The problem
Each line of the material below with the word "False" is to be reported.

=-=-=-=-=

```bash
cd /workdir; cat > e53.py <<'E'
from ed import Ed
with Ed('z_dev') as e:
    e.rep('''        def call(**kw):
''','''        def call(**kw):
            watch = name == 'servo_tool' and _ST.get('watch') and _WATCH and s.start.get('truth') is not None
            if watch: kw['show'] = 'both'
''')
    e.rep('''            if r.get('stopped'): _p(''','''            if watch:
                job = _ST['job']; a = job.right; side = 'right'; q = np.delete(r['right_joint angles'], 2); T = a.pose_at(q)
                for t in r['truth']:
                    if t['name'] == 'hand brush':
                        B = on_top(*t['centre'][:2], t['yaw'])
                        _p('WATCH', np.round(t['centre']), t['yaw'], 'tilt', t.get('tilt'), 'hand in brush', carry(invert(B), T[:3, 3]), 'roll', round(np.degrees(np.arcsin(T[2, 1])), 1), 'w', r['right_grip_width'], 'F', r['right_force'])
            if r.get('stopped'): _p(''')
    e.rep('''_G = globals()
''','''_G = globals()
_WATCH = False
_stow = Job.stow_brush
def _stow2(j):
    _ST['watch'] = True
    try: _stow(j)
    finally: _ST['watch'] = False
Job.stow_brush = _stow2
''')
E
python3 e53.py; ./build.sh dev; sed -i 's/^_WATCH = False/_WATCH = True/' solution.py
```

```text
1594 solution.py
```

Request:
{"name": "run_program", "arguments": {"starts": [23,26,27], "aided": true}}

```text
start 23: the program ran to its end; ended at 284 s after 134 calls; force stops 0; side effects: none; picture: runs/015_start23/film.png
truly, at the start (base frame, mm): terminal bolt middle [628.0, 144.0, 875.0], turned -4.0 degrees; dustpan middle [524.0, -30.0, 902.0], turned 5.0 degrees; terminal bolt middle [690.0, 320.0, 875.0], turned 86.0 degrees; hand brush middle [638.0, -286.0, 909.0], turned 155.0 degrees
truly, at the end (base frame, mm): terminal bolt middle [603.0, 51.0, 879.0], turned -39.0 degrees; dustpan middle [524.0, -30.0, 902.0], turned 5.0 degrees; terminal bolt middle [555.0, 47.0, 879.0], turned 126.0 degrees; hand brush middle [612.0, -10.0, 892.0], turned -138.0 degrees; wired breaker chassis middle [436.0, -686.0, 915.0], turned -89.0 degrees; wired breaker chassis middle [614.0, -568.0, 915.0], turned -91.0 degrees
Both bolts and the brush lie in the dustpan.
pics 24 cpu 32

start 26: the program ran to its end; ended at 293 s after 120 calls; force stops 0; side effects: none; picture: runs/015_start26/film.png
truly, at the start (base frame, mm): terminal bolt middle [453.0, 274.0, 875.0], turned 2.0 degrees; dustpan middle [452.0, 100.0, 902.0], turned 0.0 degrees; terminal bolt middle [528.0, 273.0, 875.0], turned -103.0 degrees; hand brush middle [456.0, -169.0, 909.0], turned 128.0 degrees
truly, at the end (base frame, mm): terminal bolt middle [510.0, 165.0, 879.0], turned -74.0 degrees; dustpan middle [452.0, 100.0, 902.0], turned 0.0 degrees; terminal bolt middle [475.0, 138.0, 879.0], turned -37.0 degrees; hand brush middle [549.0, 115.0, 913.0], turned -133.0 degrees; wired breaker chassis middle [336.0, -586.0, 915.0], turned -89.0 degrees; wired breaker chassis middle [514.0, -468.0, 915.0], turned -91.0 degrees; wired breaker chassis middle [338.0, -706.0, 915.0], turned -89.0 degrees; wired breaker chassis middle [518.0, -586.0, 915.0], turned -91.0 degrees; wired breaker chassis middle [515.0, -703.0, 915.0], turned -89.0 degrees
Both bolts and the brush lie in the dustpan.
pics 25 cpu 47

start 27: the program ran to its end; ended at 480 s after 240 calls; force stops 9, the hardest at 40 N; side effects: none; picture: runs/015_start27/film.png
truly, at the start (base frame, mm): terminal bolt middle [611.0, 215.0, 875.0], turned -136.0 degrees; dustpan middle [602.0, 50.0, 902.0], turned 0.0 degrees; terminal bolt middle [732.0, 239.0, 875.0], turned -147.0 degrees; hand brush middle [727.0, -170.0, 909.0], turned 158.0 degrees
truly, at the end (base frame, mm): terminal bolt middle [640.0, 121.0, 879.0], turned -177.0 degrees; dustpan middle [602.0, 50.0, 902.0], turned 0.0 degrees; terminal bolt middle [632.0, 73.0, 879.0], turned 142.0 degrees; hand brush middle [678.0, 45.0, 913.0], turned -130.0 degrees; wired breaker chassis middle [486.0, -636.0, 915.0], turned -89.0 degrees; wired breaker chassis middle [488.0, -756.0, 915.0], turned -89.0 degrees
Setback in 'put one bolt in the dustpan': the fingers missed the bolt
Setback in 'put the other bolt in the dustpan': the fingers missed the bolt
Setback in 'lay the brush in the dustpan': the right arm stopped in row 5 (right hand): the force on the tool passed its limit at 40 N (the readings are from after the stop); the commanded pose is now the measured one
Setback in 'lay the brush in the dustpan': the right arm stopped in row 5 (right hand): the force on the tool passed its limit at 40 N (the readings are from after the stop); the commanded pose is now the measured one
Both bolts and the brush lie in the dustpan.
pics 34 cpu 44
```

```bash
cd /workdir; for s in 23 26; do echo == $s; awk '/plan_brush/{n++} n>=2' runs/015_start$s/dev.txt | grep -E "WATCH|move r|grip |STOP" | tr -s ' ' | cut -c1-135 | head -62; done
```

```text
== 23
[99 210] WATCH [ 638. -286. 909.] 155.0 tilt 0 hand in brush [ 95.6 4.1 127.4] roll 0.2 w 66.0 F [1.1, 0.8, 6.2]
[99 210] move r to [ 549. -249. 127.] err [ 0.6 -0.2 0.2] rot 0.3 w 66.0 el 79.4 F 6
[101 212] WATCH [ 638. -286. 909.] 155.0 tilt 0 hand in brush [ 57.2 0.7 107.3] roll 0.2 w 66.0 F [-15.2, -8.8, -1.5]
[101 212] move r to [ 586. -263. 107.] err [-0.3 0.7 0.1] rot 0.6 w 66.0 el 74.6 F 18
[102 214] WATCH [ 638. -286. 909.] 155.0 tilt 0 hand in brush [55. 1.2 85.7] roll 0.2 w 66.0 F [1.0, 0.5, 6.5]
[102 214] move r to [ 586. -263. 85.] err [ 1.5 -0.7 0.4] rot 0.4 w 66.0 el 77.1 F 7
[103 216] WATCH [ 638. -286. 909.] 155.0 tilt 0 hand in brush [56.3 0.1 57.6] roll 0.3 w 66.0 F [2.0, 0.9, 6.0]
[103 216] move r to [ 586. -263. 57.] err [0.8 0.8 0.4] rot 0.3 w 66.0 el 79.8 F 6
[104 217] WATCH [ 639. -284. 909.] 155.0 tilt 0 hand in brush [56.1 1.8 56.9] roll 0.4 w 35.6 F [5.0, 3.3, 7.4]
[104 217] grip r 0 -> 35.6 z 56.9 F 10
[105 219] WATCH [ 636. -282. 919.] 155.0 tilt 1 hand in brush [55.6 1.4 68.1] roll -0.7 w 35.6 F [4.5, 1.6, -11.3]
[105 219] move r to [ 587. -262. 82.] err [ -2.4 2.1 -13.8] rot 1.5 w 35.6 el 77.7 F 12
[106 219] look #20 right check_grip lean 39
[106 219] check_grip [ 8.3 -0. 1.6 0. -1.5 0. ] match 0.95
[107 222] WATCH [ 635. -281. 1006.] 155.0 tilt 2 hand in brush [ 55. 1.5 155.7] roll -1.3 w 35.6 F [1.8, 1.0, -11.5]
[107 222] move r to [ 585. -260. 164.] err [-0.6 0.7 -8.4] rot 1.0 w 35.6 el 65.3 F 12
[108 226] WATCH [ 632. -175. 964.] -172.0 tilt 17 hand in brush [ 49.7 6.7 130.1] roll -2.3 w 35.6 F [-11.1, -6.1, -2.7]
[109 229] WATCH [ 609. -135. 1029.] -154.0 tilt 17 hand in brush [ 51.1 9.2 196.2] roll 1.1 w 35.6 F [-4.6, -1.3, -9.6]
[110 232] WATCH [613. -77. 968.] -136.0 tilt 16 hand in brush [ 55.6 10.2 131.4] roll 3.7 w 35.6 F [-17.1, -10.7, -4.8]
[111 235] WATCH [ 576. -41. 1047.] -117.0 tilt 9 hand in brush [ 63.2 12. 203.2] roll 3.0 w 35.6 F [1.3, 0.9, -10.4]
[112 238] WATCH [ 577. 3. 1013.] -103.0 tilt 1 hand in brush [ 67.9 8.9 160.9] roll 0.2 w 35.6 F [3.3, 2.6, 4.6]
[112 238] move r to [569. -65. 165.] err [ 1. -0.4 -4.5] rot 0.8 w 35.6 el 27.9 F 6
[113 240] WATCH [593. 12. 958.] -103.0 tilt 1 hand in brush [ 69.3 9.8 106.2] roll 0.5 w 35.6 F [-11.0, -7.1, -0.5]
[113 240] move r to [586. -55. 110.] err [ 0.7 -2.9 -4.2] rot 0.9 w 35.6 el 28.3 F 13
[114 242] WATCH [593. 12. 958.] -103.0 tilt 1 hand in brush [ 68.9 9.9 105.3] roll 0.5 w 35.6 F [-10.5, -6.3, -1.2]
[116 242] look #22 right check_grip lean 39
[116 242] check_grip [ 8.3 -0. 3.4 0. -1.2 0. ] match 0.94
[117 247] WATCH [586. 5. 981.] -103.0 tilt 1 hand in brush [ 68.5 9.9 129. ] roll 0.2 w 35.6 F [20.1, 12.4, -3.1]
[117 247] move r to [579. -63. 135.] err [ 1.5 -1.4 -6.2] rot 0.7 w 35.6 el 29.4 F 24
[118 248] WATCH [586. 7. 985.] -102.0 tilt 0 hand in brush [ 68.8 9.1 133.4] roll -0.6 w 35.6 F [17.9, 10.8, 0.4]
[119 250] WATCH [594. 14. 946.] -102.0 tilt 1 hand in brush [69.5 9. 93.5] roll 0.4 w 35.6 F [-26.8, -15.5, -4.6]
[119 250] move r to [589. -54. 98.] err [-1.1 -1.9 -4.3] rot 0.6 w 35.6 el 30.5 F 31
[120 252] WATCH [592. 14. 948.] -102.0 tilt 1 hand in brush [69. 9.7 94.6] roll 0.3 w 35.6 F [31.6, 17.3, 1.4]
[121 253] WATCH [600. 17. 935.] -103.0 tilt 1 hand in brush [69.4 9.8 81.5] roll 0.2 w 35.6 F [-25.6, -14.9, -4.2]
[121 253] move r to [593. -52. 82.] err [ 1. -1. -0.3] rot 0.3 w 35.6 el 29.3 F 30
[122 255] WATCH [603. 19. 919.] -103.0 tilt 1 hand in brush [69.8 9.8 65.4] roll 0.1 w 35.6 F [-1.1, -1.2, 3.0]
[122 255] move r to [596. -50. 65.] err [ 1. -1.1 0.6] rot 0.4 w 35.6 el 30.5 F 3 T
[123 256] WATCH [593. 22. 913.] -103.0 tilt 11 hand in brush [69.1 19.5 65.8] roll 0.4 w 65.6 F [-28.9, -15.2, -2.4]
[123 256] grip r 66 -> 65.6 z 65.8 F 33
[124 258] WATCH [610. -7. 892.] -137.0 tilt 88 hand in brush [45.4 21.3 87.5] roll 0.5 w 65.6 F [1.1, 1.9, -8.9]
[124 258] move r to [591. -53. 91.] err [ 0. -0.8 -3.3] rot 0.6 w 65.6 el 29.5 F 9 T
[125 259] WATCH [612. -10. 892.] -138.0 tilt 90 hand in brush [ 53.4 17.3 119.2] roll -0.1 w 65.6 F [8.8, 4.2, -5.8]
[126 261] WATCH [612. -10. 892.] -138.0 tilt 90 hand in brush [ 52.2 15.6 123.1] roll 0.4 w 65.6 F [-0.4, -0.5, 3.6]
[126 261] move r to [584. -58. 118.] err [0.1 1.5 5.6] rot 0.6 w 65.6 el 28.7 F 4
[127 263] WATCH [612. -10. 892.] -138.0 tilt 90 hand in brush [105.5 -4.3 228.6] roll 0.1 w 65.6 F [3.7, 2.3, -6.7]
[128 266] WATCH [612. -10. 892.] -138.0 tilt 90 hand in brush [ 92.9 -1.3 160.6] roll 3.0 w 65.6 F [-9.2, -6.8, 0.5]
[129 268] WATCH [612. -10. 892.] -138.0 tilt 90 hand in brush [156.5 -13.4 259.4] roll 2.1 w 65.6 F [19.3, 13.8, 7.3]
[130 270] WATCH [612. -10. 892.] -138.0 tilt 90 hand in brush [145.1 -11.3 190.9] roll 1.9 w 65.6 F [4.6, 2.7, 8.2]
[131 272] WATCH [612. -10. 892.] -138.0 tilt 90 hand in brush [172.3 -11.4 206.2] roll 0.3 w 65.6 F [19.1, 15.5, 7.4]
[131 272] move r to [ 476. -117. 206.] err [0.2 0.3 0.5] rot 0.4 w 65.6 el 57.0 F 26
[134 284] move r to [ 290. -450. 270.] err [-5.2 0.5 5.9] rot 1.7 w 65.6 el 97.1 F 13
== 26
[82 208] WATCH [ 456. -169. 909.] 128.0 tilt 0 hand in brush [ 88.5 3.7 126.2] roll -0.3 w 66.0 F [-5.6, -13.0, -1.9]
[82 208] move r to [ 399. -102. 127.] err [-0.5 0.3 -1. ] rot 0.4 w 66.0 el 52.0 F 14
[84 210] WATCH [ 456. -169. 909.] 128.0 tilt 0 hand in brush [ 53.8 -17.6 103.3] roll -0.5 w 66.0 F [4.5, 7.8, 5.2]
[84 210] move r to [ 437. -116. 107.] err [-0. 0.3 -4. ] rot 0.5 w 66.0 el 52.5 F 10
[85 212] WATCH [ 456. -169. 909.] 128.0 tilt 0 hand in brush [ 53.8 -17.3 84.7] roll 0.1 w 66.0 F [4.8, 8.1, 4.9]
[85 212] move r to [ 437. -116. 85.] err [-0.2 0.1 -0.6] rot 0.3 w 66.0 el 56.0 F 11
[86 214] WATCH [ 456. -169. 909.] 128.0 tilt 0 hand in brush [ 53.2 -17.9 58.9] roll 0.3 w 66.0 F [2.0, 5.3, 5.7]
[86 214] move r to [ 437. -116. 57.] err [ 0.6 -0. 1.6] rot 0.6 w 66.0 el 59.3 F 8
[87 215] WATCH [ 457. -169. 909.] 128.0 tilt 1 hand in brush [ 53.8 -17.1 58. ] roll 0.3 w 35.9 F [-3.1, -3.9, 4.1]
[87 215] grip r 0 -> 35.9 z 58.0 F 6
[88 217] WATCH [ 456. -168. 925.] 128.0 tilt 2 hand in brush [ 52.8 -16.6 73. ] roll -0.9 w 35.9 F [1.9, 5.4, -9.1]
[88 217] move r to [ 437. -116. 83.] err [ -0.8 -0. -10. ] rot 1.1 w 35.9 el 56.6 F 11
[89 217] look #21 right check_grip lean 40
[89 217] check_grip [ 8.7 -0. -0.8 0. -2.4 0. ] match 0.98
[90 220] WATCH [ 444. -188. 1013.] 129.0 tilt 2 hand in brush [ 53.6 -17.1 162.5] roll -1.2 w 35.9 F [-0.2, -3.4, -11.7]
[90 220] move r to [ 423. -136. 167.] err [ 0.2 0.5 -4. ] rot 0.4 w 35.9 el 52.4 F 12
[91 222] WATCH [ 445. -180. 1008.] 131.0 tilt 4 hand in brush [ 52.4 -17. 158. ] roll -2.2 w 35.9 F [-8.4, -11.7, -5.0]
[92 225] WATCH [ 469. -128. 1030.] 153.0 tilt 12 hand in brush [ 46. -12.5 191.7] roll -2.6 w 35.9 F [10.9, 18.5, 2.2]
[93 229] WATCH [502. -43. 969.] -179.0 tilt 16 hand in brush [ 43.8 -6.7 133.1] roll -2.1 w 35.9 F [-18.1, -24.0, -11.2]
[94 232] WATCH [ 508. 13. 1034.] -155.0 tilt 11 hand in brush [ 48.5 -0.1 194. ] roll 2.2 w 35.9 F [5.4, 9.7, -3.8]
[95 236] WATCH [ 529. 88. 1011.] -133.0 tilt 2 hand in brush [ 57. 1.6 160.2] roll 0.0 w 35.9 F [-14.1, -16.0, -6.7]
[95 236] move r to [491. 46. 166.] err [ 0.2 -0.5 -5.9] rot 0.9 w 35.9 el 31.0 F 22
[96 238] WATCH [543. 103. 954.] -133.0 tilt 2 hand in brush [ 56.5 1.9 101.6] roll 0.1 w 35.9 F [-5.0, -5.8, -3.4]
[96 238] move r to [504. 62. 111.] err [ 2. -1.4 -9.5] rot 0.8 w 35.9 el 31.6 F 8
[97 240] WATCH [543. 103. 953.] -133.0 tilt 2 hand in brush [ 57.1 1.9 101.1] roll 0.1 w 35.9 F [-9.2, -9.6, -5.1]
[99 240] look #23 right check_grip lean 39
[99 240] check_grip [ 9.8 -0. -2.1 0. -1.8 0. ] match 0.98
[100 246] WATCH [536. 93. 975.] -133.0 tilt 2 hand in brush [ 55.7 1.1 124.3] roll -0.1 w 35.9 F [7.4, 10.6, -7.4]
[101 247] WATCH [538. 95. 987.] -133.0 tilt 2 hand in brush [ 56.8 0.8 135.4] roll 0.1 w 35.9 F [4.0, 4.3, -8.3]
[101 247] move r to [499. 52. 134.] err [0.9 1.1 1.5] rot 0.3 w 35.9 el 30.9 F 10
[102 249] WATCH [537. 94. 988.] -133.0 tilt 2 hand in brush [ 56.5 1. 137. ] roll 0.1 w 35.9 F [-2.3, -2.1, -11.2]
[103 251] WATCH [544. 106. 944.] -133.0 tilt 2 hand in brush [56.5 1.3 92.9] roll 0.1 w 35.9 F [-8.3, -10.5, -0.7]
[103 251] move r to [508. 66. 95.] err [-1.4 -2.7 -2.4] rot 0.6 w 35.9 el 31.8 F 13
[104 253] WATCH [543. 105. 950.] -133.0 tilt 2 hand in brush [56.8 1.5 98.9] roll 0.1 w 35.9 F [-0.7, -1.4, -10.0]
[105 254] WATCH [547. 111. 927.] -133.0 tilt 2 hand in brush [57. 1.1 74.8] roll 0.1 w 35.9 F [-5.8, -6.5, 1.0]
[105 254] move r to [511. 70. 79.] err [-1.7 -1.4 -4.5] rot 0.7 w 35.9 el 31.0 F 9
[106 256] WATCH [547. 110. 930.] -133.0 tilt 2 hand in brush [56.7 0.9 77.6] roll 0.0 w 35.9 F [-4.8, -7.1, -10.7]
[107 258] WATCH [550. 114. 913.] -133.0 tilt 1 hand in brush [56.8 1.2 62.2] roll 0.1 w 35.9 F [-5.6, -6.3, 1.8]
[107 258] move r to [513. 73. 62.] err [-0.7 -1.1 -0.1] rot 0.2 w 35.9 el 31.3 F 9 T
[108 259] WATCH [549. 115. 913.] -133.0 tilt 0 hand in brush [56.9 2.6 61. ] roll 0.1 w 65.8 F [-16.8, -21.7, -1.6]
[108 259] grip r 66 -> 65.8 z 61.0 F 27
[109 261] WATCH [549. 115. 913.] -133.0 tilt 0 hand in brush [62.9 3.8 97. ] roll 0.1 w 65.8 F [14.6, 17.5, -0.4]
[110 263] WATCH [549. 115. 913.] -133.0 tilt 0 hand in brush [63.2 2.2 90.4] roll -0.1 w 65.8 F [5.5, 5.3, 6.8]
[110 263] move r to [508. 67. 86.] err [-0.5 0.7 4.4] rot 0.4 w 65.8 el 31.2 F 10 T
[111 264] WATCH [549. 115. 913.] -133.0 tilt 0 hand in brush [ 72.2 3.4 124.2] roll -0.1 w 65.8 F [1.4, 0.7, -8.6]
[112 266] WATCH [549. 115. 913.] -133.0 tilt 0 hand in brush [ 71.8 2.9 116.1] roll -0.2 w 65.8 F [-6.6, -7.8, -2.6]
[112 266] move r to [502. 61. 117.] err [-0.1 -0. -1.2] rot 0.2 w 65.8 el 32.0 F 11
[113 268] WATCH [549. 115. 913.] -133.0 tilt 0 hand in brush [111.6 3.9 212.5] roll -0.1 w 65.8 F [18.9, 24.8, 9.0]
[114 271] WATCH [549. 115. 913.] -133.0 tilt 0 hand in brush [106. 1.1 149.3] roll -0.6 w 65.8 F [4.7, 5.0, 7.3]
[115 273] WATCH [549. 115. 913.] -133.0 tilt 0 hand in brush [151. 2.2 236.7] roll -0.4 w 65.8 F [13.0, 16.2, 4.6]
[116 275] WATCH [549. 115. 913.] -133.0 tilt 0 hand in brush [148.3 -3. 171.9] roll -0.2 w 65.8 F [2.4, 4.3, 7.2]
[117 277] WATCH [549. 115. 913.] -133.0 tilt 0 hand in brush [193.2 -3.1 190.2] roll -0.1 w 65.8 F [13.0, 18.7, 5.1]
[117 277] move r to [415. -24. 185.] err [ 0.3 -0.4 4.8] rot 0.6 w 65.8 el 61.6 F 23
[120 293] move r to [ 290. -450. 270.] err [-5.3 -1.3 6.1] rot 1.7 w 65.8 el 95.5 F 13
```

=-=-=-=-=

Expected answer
_WATCH = False
    finally: _ST['watch'] = False
python3 e53.py; ./build.sh dev; sed -i 's/^_WATCH = False/_WATCH = True/' solution.py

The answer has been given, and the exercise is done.